Rating golf club boards (Advancing the game)

Traditionally, when golf course programs face problems, golfers instinctively look to their leadership groups (typically boards of directors) to provide appropriate remedies. History shows, however, that golf’s operational leadership teams, even with the best of intentions, often become more a part of the problem than the solution. It’s important to ask ourselves why this happens and must it continue.

The basic problem facing private club boards of directors (and in a similar manner but to a lesser degree the boards of men’s and women’s groups playing at public courses) is that their members generally lack the management, leadership and communications experience needed to effectively address the challenges their facilities face regularly.

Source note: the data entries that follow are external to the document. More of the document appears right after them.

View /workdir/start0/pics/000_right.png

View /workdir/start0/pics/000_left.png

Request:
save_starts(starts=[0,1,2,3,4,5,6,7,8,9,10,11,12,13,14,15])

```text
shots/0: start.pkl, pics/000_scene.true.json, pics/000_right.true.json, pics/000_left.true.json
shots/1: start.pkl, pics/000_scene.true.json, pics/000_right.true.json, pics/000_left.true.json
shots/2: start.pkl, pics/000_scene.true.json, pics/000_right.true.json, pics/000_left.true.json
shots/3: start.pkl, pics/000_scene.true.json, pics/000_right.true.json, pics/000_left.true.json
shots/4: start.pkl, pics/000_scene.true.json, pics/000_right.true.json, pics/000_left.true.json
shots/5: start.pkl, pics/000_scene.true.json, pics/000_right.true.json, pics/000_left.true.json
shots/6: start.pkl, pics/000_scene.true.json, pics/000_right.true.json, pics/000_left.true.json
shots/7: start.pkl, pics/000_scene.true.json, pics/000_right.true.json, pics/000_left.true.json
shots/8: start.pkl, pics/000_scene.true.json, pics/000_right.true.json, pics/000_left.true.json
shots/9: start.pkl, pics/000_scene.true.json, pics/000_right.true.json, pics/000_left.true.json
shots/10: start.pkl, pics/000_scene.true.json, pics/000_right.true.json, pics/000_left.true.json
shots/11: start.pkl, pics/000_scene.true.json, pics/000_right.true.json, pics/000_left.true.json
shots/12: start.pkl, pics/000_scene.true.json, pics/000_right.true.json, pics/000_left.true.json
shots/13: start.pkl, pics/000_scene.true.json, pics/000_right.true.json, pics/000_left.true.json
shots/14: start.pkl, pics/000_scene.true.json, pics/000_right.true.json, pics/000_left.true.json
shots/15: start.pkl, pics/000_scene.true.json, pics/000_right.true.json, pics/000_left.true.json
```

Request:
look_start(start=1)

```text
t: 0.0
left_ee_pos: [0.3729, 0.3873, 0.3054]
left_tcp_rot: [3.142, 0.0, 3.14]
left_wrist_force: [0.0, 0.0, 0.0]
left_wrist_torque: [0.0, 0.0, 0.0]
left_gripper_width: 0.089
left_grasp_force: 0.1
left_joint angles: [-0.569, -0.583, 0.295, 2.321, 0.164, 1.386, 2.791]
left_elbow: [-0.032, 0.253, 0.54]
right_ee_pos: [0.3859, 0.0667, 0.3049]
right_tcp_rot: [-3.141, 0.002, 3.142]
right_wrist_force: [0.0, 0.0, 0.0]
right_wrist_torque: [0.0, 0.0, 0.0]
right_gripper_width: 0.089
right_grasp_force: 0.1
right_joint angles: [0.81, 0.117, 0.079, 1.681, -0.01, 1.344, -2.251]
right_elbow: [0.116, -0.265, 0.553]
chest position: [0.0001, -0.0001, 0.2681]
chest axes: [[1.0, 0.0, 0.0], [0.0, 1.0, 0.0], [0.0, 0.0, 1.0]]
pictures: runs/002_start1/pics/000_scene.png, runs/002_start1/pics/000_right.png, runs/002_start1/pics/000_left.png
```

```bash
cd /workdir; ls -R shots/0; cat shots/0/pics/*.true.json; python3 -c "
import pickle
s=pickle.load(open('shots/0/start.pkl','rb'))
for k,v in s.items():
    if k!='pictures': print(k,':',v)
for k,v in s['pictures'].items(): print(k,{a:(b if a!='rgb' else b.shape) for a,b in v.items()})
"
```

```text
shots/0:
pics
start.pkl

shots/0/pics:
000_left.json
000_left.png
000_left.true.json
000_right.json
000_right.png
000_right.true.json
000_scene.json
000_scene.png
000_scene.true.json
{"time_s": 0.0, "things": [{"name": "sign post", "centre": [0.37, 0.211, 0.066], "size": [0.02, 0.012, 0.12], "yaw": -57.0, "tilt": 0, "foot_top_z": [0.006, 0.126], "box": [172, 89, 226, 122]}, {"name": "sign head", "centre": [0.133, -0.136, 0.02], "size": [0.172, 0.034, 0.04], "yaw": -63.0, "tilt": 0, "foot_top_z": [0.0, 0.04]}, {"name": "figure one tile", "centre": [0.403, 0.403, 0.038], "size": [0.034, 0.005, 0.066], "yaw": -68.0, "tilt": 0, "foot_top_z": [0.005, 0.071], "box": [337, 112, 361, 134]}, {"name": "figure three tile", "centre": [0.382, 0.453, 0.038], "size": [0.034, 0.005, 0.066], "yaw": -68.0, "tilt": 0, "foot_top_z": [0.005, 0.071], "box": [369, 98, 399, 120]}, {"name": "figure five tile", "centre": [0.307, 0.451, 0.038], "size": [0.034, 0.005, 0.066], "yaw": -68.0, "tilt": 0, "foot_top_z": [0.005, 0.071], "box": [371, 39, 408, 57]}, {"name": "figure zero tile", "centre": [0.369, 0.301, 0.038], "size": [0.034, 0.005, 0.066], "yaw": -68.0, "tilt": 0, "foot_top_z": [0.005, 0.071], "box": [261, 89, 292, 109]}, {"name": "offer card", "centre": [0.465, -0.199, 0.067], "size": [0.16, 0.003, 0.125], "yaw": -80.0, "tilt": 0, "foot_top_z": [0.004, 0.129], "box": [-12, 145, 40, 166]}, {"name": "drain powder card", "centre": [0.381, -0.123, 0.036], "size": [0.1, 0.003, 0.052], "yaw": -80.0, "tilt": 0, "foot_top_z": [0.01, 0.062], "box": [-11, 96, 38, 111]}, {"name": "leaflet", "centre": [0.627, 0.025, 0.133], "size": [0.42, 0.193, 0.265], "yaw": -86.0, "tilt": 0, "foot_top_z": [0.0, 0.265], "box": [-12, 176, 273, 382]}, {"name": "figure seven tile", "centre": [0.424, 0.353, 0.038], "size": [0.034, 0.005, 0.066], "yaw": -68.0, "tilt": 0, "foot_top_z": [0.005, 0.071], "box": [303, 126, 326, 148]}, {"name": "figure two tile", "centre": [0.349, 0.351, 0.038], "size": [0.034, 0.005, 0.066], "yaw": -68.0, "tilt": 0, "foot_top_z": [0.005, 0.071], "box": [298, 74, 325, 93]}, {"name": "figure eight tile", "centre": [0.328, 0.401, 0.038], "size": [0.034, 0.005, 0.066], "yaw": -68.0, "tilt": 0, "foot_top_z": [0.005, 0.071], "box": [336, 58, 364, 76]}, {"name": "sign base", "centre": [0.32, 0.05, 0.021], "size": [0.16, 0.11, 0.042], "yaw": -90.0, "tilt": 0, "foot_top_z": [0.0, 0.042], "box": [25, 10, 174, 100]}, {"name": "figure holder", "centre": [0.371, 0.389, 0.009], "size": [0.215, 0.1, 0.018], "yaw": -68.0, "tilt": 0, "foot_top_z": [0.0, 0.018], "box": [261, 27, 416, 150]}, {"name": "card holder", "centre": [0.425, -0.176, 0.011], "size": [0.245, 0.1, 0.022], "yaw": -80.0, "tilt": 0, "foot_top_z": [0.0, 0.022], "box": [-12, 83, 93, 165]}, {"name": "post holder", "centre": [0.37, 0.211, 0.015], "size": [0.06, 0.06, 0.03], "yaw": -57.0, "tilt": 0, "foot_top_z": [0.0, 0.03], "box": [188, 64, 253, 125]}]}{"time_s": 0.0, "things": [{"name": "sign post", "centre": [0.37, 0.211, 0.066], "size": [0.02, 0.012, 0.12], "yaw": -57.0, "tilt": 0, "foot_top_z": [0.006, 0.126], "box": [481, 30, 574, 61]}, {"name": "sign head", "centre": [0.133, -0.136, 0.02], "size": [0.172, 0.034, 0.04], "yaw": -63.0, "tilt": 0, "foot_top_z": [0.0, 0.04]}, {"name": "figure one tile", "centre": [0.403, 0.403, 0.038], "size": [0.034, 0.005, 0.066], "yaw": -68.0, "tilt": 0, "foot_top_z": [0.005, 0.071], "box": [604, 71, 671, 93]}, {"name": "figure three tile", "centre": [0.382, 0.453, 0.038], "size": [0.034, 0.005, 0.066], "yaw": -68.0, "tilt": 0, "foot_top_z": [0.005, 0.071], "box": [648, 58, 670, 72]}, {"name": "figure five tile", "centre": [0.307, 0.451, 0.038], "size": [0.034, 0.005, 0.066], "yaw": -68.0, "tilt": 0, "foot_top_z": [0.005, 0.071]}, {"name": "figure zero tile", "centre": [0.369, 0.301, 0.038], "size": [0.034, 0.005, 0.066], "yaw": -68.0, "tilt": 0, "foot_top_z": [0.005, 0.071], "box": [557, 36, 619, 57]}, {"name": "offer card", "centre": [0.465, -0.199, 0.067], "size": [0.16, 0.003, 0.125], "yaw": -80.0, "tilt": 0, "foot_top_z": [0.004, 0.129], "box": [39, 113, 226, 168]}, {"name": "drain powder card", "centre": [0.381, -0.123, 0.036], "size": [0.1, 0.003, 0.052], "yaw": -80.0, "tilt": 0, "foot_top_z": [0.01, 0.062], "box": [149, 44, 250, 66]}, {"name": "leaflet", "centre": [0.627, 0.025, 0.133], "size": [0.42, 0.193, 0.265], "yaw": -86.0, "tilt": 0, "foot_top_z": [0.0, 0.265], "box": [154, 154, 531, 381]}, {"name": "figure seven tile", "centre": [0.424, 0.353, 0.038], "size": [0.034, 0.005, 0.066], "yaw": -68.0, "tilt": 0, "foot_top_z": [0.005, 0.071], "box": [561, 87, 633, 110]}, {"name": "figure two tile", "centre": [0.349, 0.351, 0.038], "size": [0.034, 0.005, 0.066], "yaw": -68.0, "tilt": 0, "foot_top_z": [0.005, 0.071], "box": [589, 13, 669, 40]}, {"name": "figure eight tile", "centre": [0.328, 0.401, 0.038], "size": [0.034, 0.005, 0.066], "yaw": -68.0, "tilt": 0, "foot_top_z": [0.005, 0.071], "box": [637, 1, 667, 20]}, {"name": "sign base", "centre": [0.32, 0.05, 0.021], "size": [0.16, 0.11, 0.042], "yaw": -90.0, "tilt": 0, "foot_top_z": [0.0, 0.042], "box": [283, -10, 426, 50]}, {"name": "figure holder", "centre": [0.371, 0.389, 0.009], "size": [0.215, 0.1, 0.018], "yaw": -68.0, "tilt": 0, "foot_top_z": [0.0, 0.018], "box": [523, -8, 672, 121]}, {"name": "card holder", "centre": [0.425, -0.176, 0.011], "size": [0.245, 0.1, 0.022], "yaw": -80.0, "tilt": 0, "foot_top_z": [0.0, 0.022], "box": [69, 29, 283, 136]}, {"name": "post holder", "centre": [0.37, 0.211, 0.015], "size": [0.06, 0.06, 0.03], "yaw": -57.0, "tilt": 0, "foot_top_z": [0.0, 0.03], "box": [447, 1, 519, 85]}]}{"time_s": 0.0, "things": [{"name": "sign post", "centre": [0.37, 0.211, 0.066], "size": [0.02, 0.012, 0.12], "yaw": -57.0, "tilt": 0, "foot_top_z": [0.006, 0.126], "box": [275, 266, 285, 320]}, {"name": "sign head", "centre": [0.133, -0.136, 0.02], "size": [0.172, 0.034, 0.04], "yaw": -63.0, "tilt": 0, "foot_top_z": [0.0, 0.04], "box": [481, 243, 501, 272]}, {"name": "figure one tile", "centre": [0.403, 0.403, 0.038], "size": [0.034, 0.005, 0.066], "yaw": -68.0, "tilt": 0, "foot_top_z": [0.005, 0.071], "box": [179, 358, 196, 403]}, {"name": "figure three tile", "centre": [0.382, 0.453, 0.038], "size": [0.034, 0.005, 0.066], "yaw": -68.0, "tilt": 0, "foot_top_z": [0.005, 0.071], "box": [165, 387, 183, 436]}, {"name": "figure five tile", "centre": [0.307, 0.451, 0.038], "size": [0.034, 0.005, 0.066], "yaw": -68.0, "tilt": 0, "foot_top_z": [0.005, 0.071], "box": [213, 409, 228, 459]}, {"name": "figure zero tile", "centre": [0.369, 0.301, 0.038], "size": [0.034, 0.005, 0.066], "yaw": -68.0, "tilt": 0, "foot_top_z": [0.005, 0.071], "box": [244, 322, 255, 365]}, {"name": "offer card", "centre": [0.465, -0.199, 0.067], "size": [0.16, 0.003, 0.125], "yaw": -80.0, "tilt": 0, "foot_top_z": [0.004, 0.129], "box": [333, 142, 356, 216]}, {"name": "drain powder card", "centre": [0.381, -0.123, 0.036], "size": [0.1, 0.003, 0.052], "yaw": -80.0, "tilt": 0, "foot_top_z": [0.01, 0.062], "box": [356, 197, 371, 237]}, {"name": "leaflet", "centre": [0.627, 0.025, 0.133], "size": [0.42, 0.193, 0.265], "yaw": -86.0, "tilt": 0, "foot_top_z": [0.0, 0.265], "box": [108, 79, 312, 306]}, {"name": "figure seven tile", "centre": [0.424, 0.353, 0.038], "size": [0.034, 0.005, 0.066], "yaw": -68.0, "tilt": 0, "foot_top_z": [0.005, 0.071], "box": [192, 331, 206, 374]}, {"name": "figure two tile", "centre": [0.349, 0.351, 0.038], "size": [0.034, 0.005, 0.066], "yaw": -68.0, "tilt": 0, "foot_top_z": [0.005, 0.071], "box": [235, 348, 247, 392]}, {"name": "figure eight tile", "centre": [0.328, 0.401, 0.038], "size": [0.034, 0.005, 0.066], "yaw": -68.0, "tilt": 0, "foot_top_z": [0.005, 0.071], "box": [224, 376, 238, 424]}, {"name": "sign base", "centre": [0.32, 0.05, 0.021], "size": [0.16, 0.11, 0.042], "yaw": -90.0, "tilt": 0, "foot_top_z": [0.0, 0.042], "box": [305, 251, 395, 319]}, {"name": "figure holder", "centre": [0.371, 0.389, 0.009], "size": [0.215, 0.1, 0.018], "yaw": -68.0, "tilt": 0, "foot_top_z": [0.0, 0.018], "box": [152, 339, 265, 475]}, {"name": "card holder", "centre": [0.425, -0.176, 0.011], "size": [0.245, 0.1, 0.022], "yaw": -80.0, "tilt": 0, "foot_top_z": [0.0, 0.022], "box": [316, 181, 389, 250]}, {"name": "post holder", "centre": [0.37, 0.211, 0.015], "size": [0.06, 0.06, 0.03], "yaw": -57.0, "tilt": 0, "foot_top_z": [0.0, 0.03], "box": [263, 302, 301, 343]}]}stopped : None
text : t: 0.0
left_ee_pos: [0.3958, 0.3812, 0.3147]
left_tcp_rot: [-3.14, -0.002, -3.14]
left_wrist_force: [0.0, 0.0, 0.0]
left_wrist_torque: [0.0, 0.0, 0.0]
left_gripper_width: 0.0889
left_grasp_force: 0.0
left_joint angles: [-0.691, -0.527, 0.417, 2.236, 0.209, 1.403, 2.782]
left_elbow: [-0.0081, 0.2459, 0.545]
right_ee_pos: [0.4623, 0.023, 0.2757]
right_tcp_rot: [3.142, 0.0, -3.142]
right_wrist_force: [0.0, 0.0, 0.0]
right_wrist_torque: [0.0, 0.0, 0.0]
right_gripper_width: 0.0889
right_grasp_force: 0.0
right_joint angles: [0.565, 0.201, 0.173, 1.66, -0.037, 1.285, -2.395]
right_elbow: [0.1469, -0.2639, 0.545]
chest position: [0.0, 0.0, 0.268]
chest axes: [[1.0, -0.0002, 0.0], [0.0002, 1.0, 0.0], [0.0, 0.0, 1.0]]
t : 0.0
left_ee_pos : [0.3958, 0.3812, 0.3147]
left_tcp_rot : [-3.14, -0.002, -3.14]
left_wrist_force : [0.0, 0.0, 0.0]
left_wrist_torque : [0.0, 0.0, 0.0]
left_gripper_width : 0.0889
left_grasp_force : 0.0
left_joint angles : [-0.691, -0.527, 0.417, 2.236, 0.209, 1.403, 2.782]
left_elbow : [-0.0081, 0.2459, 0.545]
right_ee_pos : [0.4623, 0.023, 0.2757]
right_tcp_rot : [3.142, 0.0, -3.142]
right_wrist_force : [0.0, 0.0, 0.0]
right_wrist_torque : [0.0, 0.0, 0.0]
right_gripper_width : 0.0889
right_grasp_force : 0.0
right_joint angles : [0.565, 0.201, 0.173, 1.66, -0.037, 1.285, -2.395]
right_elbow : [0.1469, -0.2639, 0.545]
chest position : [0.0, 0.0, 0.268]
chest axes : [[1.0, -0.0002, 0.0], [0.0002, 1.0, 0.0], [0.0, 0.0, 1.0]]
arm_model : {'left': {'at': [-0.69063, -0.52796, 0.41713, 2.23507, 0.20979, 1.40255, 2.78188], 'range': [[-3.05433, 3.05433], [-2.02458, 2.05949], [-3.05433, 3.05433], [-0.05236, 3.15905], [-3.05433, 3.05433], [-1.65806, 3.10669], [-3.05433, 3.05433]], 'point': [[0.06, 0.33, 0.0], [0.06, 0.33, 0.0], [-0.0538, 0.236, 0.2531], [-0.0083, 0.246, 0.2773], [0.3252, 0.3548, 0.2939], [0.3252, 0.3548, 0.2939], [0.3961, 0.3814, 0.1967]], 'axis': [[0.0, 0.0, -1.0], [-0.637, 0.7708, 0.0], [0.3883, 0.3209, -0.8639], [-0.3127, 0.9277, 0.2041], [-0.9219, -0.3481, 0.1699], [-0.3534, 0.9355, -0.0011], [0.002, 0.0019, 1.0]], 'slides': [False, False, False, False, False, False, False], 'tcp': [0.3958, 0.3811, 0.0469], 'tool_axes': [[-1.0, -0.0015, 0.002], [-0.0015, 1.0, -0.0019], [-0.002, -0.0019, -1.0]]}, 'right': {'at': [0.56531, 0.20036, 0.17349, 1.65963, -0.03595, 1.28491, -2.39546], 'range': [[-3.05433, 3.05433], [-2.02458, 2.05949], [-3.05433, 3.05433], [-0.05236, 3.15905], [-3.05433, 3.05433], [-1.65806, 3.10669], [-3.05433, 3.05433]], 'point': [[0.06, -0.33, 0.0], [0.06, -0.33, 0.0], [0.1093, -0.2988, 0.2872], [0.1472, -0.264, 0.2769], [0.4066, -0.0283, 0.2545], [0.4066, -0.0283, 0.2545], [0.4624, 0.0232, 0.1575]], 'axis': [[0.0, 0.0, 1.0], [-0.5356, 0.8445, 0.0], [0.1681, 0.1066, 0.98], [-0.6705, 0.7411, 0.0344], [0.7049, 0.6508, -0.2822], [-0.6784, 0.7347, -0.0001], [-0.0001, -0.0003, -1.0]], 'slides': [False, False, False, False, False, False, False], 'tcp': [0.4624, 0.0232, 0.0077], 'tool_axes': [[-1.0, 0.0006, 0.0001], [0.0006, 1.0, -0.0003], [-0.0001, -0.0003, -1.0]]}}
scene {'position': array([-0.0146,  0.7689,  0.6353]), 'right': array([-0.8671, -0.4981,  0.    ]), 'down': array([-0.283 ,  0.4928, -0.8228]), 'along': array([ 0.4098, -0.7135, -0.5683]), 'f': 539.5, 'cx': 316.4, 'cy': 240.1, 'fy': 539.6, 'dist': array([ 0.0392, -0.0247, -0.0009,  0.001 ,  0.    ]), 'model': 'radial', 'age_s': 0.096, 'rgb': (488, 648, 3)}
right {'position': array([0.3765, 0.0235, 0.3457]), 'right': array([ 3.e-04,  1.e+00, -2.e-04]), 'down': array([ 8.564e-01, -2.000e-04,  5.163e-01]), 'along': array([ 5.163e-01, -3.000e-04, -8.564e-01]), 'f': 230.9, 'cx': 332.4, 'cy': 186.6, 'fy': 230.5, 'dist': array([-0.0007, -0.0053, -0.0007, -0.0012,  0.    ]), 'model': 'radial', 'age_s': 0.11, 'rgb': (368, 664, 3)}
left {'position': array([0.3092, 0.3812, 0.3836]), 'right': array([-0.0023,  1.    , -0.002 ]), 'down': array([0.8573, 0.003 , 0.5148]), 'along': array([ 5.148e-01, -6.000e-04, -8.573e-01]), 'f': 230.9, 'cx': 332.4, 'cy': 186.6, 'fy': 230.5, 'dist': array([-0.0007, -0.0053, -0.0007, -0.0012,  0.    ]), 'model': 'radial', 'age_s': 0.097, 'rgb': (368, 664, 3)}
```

The underlying reason why America’s deep talent base doesn’t find its way to club boards is because people with the relevant skills and experience working within the private business sector understandably don’t join clubs (or play at public golf courses) to be asked to address the same tasks they perform at their day jobs. This creates a leadership vacuum throughout golf. Like any political vacuum, once a void is created, people will rush to fill it. In this case, it’s the less experienced among us.

Because it’s an innate desire of mankind to manage people and things, positions on golf’s boards of directors are sought consistently by those looking to fulfill a personal management need they can’t address in other ways. Consequently, golf’s boards consistently attract well-educated, successful singular professional-type people who generally control their own time – lawyers, doctors, accountants, airline pilots, salespeople, nonprofessional women, younger “dot-comers” – whose career paths offer little personnel-based management opportunities.

A common trait of these relatively inexperienced aspiring board members is viewing their jobs as board members the only way they know how – through the eyes of their personal agendas, not through the prism of a club-need-based agenda. This approach produces the spiraling counter-productive operational performances that we often see, such as program declines that generate fiscal pressure, which leads to member assessments, escalating dues and a diminished, aging membership.

On a scale of one to 10 (with 10 being the highest rating), I would give the approximate 4,600 private golf club boards’ collective performances throughout the country an informal seven rating (C+). However, there are two mitigating circumstances that lend clarity to the situation:

1. Golf clubs that hire a true general manager to complement a board’s expertise will be well managed, perform at a high level and earn informal board-performance ratings within the eight to 10 range.

2. Similarly, because golf clubs that respect the game won’t allow it to be embarrassed, these clubs also will always be well managed, almost without exception. (See my February 2006 GCN column.) Again, I’d assign the clubs that respect the noble traditions of golf an informal board performance rating within the eight to 10 range.

However, if only about 40 percent of the boards at private golf clubs throughout America fit within the two aforementioned (eight to 10 rating) categories, at what level does the balance (60 percent) of private golf club boards throughout the country perform? Does the term “bogies and higher” ring a bell?

Status quo?
Because the inexperience factor that’s persistently undermining the effectiveness of club boards isn’t about to disappear soon, how does golf escape from this debilitating scenario to provide the quality leadership it needs and can have?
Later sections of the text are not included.